Whether you are a supporter of Obama’s healthcare plan, the Patient Protection and Affordable Care Act, or Obamacare as many people know it, or not, it was passed into law in 2010. We have already seen some of the effects of the law, and in the coming years it will affect our lives even more. The fact remains that people are uninsured, and the law seeks to provide coverage for everyone. While most people understand the basics of Obamacare, many do not understand how it will affect them in 2013 and beyond.
The biggest effect that the new law will have in 2013 is a number of new taxes being imposed. While most people will not see their income taxes go up on paper, they will end up paying more in taxes to help offset the costs of Obamacare. There are 6 big increases that many people have not even heard of.

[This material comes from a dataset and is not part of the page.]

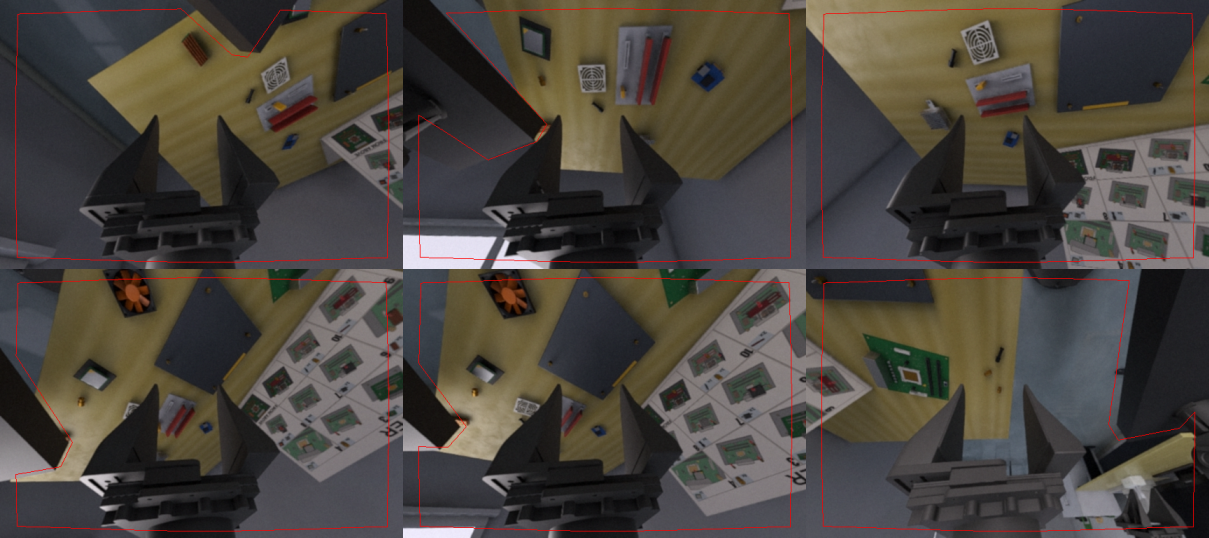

There will be a new 2.3% medical device tax. This means that the sale of any device produced for medical reasons will be taxed at 2.3%. From MRI machines to prosthetic limbs, the cost of medical devices is going to increase. These costs will be assuredly be passed on to the patient.
Currently a person can deduct medical expenses if they are 7.5% or more of their income (this does not include insurance premiums). Starting in 2013 that number will increase to 10%. While an additional 2.5% increase does not seem like much, it will cause a lot more people to be paying taxes on money they never really got to use.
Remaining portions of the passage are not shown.